Violet Oaklander was the author of the books Windows to Our Children: a Gestalt Therapy Approach to Children and Adolescents (now in 17 languages), and Hidden Treasure: A Map to the Child’s Inner Self (now in 7 languages), as well as several journal articles, book chapters, and audio and video recordings on psychotherapeutic work with children. She earned a Ph.D. in Clinical Psychology, a Master of Arts in Marriage, Family and Child Counseling, a Master of Science in Special Education with emotionally disturbed children, and is a certified Gestalt Therapist.

Dr. Oaklander’s unique approach to working with children, which combines Gestalt Therapy theory, philosophy, and practice with a variety of expressive techniques, has won international recognition. She recieved a lifetime achievement award from the Association of Play Therapy, U.S. as well as numerous other awards for her contribution to the mental health field. In February of 2012 she was honored and awarded by the Edna Reiss-Sophie Greenberg Chair at the Reiss-Davis Child Study Center in Los Angeles.
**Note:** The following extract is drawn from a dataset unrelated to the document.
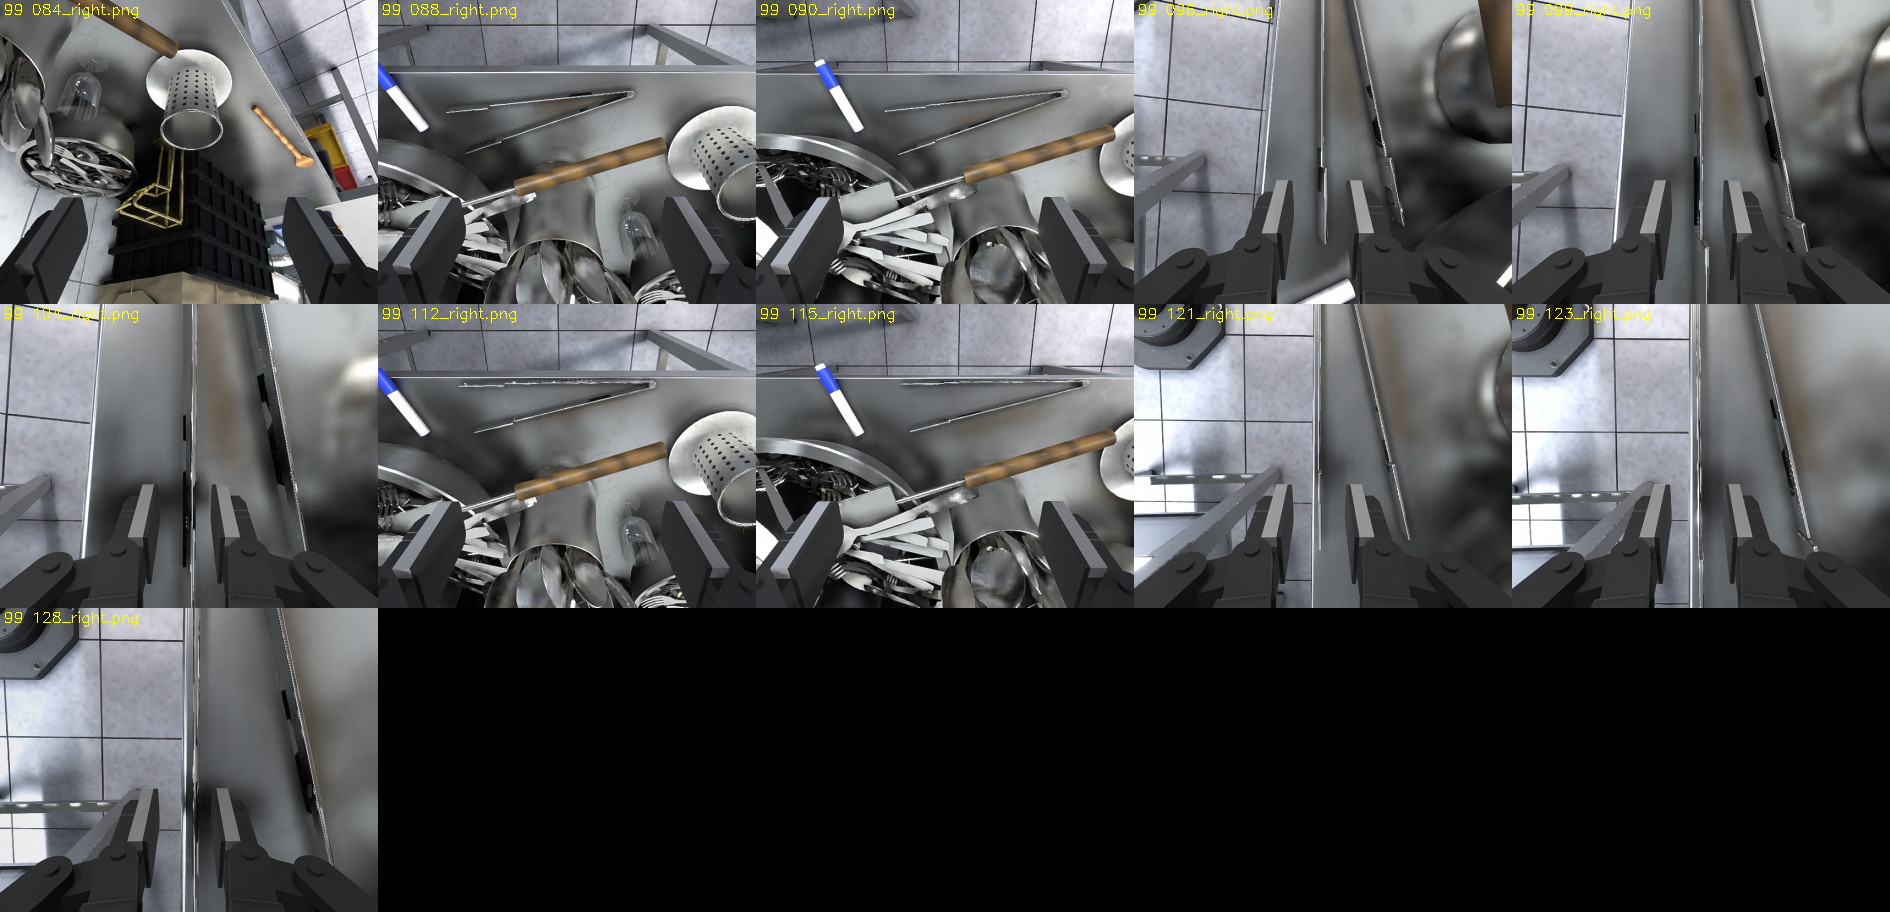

Dr. Oaklander traveled extensively in the United States as well as throughout the world giving training seminars on her approach to working with children and adolescent. For 27 years she conducted a highly successful two-week training program drawing people to California from all over the world. In addition, she was a regular instructor for many years with the extension programs of the University of California campuses in Santa Cruz, Santa Barbara and San Diego, and the Pacifica Graduate Institute.

Dr. Oaklander grew up in Cambridge, Massachusetts, and lived in Miami; New York City; Denver; Albany; and Long Beach, Hermosa Beach, and Santa Barbara, California. After 21 years in Santa Barbara, Dr. Oaklander moved to Los Angeles to live near her son and daughter-in-law in her retirement. She was married for 26 years to Harold Oaklander, a licensed social worker and Gestalt therapist (deceased). Together, they had three children: Mha Atma S. Khalsa (Arthur), Michael (deceased), and Sara.